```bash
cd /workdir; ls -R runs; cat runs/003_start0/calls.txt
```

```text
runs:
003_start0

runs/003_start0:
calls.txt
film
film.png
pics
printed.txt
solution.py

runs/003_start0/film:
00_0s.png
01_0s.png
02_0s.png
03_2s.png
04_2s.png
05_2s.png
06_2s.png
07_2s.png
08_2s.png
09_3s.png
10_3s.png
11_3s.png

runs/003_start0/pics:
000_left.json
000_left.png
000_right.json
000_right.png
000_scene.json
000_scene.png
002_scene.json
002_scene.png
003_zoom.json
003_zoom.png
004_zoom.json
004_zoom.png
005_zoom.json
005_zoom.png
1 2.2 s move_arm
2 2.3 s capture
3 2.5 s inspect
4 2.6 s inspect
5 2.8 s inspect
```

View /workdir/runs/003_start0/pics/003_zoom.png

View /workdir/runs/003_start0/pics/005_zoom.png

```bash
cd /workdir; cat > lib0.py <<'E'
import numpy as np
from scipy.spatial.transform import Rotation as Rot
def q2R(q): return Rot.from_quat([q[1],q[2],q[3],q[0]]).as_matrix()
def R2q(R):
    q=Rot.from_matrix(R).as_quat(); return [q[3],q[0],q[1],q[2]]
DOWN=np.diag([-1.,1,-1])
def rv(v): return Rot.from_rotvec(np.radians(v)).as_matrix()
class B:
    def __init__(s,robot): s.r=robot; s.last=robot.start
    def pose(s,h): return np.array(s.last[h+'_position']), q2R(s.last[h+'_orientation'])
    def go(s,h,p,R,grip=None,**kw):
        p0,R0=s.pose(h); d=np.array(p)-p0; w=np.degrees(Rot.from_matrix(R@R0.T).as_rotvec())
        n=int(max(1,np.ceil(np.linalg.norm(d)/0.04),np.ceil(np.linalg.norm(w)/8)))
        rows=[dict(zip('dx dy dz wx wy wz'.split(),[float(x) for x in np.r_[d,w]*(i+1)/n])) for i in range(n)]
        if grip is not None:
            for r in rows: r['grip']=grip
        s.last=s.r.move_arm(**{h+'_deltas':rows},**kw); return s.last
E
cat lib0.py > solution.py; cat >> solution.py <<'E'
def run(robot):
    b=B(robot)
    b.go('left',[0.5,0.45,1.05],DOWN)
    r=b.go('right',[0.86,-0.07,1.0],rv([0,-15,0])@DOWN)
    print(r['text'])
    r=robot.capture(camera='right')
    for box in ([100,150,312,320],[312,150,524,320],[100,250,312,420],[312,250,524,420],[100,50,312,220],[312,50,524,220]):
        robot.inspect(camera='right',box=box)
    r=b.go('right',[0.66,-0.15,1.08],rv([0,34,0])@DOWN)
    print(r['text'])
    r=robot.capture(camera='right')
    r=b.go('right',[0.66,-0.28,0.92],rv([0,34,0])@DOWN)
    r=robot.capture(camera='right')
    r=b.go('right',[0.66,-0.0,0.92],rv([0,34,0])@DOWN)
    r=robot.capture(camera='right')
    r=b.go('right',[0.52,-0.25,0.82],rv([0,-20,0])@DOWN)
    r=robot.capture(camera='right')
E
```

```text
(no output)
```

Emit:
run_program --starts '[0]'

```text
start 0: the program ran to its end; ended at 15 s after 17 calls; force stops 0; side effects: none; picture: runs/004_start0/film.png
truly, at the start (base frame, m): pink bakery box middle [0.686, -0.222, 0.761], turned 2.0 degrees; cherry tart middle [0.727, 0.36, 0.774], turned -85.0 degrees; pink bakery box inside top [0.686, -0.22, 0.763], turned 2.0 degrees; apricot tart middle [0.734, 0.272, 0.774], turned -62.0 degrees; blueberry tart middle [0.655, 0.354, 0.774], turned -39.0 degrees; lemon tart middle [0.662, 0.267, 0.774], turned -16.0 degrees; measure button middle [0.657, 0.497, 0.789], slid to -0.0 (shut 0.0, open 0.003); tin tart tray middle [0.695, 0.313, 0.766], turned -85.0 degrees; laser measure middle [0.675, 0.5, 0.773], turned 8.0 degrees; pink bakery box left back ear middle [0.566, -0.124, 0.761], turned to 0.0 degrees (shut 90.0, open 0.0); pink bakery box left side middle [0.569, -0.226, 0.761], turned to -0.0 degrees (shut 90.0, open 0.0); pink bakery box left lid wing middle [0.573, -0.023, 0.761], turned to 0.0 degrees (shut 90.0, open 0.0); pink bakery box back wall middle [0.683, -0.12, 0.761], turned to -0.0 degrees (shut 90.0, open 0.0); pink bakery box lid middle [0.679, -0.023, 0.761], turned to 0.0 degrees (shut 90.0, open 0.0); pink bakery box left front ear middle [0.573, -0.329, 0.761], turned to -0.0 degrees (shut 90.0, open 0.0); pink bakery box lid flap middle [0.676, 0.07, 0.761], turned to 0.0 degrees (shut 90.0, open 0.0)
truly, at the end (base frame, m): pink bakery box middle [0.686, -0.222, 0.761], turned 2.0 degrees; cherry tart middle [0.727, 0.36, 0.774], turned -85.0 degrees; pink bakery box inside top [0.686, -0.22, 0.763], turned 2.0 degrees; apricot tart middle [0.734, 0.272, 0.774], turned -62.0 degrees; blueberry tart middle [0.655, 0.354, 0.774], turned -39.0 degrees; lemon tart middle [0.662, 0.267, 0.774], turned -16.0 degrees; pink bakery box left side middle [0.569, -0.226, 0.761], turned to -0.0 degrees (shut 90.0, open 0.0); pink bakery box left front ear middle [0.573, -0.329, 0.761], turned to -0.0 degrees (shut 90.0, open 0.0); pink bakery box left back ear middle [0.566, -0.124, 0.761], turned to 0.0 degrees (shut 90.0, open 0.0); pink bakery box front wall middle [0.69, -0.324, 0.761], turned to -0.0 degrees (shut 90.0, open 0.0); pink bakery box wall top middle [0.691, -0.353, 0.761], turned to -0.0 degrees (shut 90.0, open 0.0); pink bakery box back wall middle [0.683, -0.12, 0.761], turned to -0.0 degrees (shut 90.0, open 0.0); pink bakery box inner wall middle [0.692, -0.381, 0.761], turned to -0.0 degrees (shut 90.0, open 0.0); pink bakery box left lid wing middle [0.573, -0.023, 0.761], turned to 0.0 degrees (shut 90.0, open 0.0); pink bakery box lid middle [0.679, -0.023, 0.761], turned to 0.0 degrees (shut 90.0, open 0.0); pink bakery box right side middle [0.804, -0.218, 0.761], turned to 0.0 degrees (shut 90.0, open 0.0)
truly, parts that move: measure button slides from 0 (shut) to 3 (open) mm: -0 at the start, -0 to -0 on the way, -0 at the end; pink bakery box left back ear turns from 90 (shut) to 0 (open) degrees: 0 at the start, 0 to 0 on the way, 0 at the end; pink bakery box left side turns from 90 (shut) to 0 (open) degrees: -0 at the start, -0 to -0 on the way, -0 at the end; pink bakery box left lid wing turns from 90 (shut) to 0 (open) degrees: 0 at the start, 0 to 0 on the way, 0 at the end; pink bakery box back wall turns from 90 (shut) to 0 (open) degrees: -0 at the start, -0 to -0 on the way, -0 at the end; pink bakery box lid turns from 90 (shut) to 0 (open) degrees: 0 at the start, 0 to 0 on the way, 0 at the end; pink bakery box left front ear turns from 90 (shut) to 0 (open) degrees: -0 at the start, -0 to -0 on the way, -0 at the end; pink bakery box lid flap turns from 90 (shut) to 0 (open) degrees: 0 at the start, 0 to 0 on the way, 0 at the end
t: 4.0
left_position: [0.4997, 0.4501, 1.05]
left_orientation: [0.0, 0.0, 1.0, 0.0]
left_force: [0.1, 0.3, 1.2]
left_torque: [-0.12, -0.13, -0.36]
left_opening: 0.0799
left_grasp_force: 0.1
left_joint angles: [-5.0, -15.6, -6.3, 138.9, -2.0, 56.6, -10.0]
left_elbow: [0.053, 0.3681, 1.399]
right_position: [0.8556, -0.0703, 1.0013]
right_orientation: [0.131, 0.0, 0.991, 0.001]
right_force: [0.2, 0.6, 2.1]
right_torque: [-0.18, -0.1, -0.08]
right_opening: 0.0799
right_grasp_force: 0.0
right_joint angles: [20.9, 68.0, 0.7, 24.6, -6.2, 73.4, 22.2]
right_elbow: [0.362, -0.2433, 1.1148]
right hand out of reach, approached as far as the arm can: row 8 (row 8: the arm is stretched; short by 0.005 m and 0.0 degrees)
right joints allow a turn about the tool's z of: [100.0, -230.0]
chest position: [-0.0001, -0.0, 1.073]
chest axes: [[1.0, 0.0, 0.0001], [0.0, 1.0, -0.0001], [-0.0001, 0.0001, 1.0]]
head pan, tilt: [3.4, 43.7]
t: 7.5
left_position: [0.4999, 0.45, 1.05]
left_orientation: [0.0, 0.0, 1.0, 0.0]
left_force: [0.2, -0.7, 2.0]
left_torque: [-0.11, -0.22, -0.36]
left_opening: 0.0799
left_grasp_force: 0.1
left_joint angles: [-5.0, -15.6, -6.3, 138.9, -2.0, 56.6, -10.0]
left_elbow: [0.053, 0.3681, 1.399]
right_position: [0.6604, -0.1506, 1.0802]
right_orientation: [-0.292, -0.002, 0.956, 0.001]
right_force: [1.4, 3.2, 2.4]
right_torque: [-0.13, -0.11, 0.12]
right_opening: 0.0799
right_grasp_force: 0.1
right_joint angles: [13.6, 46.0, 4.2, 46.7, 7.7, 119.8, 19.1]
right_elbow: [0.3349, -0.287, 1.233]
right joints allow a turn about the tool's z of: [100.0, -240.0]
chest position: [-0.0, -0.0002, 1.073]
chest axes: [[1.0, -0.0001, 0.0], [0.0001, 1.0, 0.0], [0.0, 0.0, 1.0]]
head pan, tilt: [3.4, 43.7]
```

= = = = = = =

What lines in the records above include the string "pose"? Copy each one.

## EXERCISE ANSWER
    def pose(s,h): return np.array(s.last[h+'_position']), q2R(s.last[h+'_orientation'])
        p0,R0=s.pose(h); d=np.array(p)-p0; w=np.degrees(Rot.from_matrix(R@R0.T).as_rotvec())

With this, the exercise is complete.